The University of Arizona

College of Agriculture and Life Sciences

Describing trends in vegetation recovery after land treatments in the southwestern US with associations between environmental variables, satellite greenness patterns, and ground-based measurements

Wednesday, February 14, 2018

Speaker:  Stella Copeland, USGS.
Date: Wednesday, February 14th, 2018
Time: 3:00-4:00 pm
Location: ENR2, S107
ABSTRACT: Treatments such as prescribed fire, seeding, and thinning are commonly applied on public lands to meet various management goals, such as increasing vegetation productivity and restoring ecosystem function.
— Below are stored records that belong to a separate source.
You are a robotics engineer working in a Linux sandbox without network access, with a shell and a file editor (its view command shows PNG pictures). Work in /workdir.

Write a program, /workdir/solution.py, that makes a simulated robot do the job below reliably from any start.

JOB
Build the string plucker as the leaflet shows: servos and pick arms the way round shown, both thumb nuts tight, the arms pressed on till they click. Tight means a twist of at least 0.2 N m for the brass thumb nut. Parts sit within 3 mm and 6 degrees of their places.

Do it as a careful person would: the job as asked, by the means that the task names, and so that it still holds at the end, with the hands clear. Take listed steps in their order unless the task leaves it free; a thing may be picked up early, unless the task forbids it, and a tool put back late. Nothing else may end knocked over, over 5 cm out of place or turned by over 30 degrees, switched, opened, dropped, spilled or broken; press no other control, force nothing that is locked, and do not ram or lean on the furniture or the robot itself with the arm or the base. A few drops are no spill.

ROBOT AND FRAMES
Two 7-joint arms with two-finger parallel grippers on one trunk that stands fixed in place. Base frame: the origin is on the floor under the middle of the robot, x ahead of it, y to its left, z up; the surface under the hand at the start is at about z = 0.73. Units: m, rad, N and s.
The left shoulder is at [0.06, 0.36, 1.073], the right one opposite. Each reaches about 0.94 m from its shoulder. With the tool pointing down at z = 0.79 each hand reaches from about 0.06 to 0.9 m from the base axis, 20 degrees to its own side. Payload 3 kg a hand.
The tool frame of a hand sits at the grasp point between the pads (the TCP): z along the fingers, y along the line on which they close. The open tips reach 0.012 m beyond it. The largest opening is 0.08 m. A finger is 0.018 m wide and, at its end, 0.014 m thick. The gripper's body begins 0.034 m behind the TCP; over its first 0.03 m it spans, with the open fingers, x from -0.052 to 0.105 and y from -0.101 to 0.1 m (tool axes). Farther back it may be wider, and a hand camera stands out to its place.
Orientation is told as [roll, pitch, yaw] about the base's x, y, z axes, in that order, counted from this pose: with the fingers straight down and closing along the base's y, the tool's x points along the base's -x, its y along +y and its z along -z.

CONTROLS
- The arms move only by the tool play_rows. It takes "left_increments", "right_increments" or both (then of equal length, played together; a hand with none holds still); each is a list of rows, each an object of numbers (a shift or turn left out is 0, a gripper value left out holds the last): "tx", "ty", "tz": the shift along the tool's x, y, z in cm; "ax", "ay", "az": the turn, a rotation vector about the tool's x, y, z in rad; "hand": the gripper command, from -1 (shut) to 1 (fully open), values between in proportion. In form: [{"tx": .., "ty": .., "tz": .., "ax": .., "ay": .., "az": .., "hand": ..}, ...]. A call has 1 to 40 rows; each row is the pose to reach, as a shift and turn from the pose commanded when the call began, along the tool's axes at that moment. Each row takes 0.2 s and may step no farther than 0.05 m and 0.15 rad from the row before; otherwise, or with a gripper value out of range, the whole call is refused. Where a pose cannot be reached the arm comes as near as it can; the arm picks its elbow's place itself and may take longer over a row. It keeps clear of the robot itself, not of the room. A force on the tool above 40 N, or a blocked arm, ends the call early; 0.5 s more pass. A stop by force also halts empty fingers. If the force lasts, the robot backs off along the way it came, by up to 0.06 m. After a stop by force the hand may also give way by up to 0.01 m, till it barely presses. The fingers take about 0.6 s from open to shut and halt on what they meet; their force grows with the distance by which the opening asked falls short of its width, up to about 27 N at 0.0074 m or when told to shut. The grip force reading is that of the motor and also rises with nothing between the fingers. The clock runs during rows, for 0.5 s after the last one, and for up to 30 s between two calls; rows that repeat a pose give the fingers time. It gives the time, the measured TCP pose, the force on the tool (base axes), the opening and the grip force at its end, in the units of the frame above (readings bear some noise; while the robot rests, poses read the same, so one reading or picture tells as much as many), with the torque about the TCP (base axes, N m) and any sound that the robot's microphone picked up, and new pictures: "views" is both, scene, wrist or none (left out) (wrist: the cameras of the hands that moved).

Identifying characteristics associated with successful treatment outcomes is challenging due to a lack of monitoring information in many locations and time periods. The effectiveness of treatments also vary due to site conditions, such as the type of disturbance and treatment, soil type and climate. Satellite derived vegetation indices, which indicate productivity, can be used to determine vegetation recovery related to treatments. In this study, we derived soil-adjusted total vegetation indices (SATVI) from 1988-2016 Landsat satellite imagery (30 m resolution) to describe vegetation trajectories over time in land treatment areas in Bureau of Land Management lands in the southwestern United States. We tested whether site climate and soil characteristics and weather during the treatment period were associated with greenness trends and recovery rate relative to pre-treatment greenness. We also compared SATVI to on-the-ground plot measurements of vegetation cover for a separate set of locations on the Colorado Plateau. Our results suggest that site soil, climate, and weather following treatment can influence recovery patterns as indicated by greenness. However, we also observed that high cover of annual species, likely frequently non-native species, detected by seasonal greenness patterns, can significantly affect greenness trends and relationships with environmental variables. Our results suggest that this approach, a combination of satellite imagery and ground-based monitoring, can be useful in predicting and understanding past recovery rates, particularly if annual species are accounted for in the analysis.